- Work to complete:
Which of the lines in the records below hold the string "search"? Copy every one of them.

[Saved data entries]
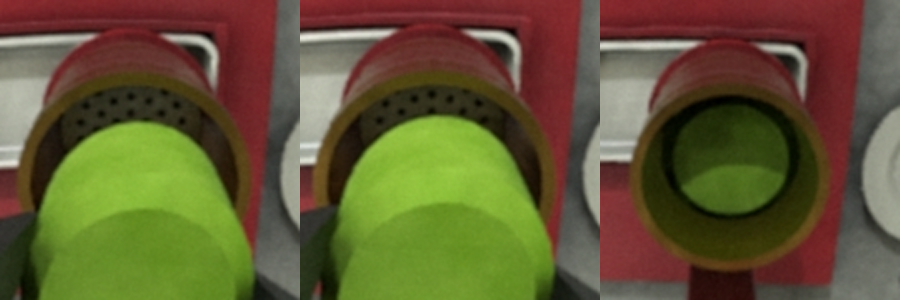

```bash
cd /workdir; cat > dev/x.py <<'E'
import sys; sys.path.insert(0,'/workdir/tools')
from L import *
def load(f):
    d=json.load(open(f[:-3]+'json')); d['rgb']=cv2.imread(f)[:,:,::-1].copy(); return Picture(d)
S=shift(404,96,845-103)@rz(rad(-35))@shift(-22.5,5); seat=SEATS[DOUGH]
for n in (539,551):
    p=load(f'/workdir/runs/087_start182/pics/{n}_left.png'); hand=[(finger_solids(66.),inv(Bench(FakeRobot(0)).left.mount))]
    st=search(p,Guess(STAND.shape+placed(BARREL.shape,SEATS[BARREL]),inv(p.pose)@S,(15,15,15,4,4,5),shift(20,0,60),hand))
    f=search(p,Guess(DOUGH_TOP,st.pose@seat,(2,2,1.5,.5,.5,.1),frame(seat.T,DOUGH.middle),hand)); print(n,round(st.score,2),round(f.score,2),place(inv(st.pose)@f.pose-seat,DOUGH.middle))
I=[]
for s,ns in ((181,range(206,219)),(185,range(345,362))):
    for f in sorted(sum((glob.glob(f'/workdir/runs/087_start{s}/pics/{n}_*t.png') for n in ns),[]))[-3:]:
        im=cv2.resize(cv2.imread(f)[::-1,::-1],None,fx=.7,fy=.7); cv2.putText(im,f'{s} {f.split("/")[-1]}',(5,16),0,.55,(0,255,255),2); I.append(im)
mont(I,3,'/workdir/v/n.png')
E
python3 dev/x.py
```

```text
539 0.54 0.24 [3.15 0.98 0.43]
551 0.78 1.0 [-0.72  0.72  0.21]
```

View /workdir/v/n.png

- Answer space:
    st=search(p,Guess(STAND.shape+placed(BARREL.shape,SEATS[BARREL]),inv(p.pose)@S,(15,15,15,4,4,5),shift(20,0,60),hand))
    f=search(p,Guess(DOUGH_TOP,st.pose@seat,(2,2,1.5,.5,.5,.1),frame(seat.T,DOUGH.middle),hand)); print(n,round(st.score,2),round(f.score,2),place(inv(st.pose)@f.pose-seat,DOUGH.middle))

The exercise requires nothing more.